Mario Suárez is probably the first contemporary “Chicano” writer. He used the term, with pride and humor, to refer to urban Mexican Americans when the term was widely regarded, both inside and outside the Mexican American community, as derogatory. Suárez’s primary setting was “El Hoyo” (The Hole), the barrio in Tucson where he was born and raised. “El Hoyo” is inhabited by a colorful array of characters who represent the range of Chicano culture and experience: Señor Garza, who closes his barbershop when a rush of business interferes with the “idle gossip” he so much enjoys with his neighbors; Gonzalo Pereda, who laments his sons’ preference for baseball over the Mexican pastime of cockfighting; Pepe García, a young man who becomes a zoot suiter, complete with bright plumed hat, oversized jacket, and tapered pants, after a memorable summer in Los Angeles. In only a handful of stories, Suárez chronicled the urban acculturation of Mexican Americans in the 1930s and 1940s more perceptively and authentically than anyone, including John Steinbeck.

Suárez was the first of five children born to an immigrant couple, Francisco, from the Mexican state of Chihuahua, and Carmen Minjárez Suárez, from Sonora, across the border from Arizona. After an undistinguished high school career in Tucson, Mario joined the U.S. Navy, serving during World War II on patrol off the New Jersey coast and on various assignments in Brazil. After his discharge, he returned to Tucson and enrolled in the University of Arizona, where his writing talent emerged.

Always an avid reader, Suárez was drawn to John Steinbeck, especially his Tortilla Flat (1935), a chronicle of the primitive—and, ultimately, clueless—paisanos of Monterey, California.
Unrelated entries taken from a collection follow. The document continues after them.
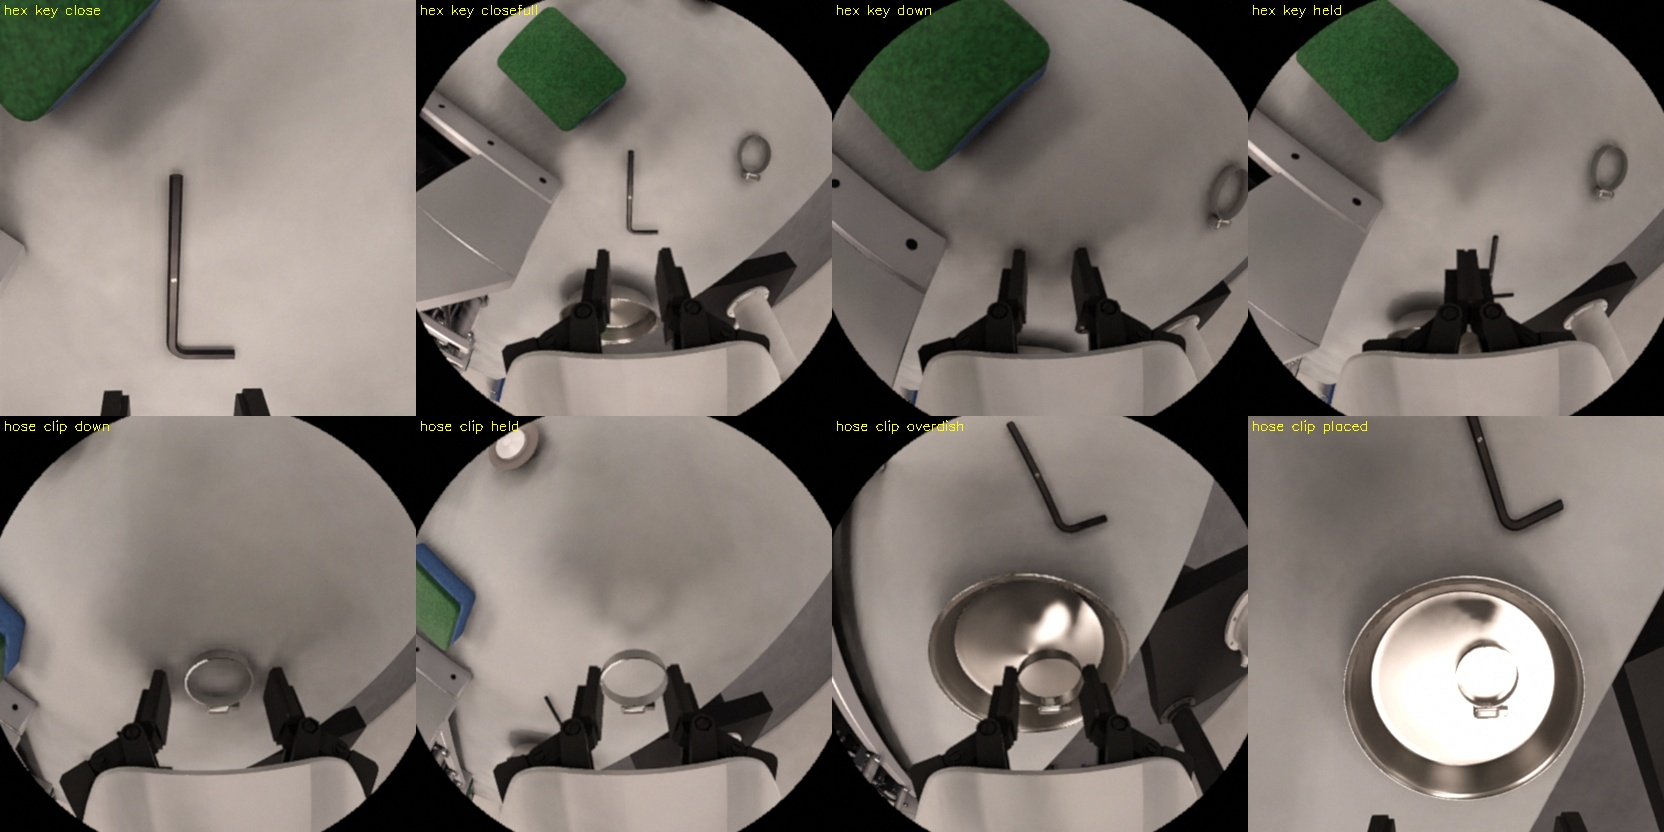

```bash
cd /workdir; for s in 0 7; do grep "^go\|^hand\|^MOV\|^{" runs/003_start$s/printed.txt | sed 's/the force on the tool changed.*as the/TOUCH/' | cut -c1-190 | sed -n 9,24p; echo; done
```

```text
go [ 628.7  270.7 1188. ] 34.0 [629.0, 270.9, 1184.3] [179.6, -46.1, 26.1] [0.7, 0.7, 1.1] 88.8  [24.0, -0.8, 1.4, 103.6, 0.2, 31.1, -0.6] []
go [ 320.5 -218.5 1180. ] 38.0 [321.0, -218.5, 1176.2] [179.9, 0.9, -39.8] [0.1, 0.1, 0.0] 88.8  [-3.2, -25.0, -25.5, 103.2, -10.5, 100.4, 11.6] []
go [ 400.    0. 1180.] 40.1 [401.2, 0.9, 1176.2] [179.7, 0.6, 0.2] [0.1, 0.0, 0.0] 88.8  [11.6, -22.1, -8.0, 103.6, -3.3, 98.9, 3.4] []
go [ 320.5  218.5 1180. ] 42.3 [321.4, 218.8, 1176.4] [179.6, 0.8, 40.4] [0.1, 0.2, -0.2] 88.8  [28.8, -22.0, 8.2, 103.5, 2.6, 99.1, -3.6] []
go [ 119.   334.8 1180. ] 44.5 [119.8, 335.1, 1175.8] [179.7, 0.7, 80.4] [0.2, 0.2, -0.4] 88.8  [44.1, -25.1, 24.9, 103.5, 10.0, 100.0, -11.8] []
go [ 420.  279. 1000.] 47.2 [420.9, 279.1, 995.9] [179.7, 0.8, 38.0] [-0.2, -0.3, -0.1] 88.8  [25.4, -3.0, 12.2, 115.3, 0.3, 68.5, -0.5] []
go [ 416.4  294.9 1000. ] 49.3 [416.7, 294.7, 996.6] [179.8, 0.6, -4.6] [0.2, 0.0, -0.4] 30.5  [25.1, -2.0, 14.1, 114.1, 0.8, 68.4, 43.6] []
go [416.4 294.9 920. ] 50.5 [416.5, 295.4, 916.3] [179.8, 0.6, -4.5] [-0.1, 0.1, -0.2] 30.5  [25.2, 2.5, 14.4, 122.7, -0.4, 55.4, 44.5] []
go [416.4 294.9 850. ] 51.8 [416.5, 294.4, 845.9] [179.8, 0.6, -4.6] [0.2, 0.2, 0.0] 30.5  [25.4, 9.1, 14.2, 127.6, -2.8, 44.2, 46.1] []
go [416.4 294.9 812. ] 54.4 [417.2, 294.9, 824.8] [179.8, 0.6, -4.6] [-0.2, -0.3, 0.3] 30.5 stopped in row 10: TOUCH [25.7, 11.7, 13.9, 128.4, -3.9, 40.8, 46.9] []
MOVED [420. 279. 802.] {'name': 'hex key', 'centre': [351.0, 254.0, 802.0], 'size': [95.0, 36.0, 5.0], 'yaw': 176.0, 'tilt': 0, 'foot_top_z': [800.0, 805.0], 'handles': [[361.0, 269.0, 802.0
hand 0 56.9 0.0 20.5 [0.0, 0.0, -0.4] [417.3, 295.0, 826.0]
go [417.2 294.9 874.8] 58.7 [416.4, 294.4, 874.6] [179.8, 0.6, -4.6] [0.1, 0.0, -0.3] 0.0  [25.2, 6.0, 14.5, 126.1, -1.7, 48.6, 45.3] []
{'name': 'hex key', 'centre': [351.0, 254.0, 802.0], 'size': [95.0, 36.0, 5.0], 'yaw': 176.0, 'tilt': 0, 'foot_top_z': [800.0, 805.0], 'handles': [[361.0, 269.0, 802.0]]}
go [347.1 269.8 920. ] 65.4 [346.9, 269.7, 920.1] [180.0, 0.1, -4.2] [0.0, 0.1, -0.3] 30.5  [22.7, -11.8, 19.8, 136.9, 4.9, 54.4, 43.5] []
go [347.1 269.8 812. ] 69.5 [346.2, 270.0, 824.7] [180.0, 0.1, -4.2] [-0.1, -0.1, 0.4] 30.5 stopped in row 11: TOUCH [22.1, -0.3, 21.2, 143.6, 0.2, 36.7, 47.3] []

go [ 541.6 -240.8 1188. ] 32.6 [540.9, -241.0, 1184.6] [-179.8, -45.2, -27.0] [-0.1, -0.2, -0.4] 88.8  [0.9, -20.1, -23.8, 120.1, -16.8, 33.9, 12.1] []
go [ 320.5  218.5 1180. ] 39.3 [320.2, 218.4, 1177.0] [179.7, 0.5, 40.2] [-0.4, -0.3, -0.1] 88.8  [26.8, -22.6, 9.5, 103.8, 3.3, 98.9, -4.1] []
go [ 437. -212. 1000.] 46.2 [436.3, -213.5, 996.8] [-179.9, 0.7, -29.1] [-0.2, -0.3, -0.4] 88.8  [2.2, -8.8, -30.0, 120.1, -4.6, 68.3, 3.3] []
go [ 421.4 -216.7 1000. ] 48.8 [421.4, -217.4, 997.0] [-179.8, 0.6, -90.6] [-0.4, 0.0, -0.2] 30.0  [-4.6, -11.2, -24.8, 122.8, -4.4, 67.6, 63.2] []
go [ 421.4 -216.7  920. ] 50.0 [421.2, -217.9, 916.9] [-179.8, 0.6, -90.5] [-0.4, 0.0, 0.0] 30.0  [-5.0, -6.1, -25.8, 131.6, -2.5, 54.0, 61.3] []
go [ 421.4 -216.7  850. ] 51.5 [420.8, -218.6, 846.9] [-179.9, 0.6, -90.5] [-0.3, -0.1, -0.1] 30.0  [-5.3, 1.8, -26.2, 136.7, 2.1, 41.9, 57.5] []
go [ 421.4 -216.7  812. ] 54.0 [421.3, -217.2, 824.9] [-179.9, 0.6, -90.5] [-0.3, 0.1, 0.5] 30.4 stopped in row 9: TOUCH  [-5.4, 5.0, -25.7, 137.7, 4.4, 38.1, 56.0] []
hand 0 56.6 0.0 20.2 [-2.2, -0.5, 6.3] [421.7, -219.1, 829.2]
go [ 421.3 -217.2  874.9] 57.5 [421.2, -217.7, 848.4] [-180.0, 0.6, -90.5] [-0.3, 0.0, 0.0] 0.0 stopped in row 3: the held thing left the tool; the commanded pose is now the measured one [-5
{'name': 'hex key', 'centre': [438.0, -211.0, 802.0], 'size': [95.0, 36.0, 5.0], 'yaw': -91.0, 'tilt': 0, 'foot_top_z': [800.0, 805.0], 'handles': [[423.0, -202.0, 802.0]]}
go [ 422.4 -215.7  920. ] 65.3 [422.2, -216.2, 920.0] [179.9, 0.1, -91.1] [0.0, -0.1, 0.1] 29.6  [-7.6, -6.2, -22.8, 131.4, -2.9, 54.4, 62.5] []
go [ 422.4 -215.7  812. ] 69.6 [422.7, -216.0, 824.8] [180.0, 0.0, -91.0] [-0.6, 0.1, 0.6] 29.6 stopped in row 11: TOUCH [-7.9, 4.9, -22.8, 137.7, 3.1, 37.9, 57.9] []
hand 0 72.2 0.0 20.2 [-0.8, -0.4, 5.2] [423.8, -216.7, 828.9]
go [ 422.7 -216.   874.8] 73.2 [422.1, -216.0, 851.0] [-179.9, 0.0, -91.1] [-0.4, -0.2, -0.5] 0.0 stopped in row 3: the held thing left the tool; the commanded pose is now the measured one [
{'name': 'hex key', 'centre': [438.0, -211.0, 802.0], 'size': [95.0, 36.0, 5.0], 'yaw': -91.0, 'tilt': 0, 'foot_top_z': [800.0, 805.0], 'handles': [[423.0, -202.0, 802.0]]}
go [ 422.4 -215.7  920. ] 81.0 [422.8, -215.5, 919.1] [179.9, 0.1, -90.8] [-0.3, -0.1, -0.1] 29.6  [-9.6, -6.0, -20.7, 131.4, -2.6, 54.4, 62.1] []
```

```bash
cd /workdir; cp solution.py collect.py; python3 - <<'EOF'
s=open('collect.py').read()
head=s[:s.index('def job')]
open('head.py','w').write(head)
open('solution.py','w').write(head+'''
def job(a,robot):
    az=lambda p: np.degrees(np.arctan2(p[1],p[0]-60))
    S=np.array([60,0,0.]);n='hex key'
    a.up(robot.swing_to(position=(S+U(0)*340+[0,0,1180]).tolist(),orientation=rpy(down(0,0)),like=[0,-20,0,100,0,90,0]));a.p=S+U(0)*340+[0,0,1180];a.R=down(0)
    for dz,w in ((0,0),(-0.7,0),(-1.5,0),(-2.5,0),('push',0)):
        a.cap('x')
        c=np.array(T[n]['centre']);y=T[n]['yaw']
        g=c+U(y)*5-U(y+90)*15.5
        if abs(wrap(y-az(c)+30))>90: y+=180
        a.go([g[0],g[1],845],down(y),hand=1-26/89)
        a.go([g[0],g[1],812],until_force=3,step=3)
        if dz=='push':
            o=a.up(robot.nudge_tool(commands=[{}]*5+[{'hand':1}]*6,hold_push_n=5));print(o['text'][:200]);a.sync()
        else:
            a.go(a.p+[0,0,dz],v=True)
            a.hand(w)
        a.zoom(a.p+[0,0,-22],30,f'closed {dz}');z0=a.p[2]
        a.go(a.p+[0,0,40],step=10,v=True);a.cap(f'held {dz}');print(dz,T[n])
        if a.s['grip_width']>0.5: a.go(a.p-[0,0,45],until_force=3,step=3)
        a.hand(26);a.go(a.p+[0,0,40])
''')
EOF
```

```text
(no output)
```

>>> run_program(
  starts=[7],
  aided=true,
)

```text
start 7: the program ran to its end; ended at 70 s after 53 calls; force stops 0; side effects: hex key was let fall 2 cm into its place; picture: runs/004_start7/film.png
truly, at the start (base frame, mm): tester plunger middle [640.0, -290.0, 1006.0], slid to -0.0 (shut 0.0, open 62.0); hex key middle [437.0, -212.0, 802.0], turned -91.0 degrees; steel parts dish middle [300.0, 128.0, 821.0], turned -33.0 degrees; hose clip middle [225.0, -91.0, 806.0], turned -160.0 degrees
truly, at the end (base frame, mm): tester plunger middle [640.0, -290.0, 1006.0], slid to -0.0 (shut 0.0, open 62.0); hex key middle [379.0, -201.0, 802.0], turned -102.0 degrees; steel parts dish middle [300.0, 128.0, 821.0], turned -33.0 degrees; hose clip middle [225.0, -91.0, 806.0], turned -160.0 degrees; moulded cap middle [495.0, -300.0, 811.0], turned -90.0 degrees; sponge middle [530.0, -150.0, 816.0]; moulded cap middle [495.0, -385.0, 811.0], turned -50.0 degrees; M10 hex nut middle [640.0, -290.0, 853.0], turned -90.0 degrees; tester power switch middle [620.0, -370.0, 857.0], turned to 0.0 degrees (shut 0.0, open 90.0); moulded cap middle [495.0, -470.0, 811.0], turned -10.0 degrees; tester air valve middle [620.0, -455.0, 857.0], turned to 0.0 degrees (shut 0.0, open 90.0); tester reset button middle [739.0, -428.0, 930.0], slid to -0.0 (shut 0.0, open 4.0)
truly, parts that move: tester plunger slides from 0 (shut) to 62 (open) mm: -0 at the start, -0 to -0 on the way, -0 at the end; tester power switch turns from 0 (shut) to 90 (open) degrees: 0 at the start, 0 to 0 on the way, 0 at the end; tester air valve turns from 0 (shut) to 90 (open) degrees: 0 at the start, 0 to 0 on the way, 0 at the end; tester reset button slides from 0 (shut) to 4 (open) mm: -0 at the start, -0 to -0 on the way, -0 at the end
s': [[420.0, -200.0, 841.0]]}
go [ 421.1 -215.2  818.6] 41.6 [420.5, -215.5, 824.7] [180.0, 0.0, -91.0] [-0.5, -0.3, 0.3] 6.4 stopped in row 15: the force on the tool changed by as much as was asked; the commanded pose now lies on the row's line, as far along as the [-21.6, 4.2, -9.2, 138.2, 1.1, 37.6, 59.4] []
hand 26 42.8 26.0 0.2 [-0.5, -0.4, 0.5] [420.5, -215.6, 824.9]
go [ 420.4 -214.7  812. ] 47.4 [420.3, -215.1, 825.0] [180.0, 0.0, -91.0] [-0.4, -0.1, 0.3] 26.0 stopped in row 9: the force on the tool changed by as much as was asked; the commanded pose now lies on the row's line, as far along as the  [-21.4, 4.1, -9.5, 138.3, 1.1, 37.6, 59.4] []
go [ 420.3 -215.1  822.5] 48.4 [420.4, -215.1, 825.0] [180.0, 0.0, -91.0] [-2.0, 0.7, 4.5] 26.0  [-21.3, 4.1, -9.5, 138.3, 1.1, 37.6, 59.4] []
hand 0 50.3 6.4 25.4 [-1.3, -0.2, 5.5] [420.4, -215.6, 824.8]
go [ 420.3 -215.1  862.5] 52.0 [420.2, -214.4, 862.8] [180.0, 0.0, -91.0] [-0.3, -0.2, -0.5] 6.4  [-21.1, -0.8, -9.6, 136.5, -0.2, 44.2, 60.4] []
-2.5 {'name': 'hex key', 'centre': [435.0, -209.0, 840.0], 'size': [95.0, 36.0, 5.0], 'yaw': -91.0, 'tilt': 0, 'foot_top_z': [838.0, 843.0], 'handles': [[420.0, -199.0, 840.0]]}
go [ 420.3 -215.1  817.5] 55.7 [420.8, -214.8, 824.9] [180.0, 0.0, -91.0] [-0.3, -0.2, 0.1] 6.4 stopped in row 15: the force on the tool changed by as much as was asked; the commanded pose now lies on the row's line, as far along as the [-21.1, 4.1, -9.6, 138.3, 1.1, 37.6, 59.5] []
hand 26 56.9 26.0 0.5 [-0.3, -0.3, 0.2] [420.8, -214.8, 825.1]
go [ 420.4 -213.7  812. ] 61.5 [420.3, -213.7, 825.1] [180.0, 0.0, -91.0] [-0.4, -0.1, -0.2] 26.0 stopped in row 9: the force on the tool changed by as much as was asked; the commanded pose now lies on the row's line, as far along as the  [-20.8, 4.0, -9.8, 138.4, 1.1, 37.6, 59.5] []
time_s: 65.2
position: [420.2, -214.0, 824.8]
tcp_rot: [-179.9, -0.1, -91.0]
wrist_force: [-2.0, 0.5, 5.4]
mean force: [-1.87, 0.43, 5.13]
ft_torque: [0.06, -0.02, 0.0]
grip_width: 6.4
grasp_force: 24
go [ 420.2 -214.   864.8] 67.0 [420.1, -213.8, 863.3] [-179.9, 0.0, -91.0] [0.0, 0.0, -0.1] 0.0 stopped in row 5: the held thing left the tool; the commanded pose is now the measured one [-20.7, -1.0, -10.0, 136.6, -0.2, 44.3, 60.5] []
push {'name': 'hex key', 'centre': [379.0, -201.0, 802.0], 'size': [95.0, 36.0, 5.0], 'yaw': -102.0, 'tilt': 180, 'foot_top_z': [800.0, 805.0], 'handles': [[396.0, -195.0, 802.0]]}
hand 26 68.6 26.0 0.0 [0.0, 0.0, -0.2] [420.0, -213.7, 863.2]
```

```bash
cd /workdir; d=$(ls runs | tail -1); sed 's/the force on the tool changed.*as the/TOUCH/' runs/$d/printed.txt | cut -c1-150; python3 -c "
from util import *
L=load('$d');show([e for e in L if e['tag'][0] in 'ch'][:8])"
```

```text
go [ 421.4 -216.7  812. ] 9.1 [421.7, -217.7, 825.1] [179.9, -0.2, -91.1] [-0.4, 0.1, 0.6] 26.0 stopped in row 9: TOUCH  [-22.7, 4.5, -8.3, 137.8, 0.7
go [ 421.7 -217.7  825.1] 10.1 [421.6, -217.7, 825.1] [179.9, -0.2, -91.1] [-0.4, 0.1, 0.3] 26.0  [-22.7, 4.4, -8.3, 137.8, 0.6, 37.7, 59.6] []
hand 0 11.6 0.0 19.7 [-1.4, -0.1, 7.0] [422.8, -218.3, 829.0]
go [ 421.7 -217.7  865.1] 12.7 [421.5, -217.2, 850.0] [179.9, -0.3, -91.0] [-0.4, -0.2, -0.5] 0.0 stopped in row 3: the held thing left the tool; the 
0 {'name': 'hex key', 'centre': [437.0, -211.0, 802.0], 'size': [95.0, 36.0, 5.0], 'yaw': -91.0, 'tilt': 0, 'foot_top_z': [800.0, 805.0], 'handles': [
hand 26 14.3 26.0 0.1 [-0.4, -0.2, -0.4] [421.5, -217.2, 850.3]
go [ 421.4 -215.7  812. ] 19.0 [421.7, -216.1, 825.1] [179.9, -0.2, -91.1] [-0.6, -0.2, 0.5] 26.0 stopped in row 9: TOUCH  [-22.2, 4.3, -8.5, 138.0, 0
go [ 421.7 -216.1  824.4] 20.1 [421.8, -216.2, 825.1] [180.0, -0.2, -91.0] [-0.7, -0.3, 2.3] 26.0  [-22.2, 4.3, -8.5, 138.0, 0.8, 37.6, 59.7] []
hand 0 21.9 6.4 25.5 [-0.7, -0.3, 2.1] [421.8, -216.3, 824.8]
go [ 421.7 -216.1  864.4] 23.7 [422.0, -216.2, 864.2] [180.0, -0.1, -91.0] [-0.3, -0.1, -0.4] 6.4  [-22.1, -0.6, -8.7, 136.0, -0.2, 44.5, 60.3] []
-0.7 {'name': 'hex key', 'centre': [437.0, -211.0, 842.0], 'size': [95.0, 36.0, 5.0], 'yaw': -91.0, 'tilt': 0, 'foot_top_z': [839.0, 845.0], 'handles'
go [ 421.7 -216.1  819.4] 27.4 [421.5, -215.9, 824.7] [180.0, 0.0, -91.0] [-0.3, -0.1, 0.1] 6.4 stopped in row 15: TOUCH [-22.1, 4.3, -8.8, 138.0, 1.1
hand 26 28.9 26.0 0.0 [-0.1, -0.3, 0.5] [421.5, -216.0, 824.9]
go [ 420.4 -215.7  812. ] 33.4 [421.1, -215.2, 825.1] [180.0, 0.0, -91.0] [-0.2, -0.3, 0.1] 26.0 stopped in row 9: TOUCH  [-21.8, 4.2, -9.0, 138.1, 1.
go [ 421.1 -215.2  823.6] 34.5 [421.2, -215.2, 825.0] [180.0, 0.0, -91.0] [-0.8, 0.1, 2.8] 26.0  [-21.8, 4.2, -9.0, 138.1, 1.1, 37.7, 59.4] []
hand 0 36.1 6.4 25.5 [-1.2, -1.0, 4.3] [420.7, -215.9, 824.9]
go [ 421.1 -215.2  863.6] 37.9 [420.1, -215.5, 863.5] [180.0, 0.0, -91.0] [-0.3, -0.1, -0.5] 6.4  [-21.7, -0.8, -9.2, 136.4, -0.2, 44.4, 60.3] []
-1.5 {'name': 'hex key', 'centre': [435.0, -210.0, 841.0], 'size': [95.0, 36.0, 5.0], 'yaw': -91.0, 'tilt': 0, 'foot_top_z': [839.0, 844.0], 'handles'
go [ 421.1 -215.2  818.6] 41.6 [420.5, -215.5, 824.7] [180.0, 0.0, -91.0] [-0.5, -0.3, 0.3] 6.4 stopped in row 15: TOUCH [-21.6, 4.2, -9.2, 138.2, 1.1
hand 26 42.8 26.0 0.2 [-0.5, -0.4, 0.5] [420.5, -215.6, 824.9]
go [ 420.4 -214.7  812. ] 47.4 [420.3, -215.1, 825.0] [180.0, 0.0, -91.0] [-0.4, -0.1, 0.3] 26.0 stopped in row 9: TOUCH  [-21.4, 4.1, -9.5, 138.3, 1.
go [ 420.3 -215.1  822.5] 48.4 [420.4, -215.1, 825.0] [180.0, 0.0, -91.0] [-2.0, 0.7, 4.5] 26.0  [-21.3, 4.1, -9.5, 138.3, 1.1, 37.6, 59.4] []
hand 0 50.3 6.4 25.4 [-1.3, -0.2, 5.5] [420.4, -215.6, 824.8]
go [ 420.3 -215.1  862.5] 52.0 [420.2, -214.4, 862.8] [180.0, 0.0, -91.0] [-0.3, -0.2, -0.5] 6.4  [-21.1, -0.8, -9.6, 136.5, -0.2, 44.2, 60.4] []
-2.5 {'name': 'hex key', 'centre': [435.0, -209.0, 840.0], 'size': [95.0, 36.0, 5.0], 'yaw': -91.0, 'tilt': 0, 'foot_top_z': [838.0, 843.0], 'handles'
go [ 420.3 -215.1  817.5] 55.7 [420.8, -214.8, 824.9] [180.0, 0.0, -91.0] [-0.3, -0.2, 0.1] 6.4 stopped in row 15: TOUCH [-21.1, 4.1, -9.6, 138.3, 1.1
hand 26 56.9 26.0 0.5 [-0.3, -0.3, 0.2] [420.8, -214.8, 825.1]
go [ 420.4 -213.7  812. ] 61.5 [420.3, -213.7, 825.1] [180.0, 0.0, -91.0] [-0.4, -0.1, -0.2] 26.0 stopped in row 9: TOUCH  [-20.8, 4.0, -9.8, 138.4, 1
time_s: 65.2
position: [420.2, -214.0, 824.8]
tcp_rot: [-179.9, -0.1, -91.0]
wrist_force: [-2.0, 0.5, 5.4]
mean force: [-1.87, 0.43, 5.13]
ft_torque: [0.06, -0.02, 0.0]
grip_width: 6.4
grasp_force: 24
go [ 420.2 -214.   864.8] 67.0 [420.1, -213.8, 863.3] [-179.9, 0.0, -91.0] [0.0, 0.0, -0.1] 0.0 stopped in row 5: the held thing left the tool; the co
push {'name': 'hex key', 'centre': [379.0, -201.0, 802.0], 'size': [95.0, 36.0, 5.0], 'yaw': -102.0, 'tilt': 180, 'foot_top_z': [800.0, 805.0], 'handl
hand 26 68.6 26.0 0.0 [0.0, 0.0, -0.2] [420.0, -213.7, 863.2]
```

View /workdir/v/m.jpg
Startled that Mexican Americans and other Latinos could be figures of interest to an eventual Nobel Prize winner, Suárez determined to present a more nuanced view of Mexican American life drawn from his own experience. His stories began to appear in Arizona Quarterly in 1947 while he was still an undergraduate. Suárez subsequently worked as a journalist and college teacher. Although he continued to compose stories and novels, after his Arizona Quarterly sketches, only one story reached publication.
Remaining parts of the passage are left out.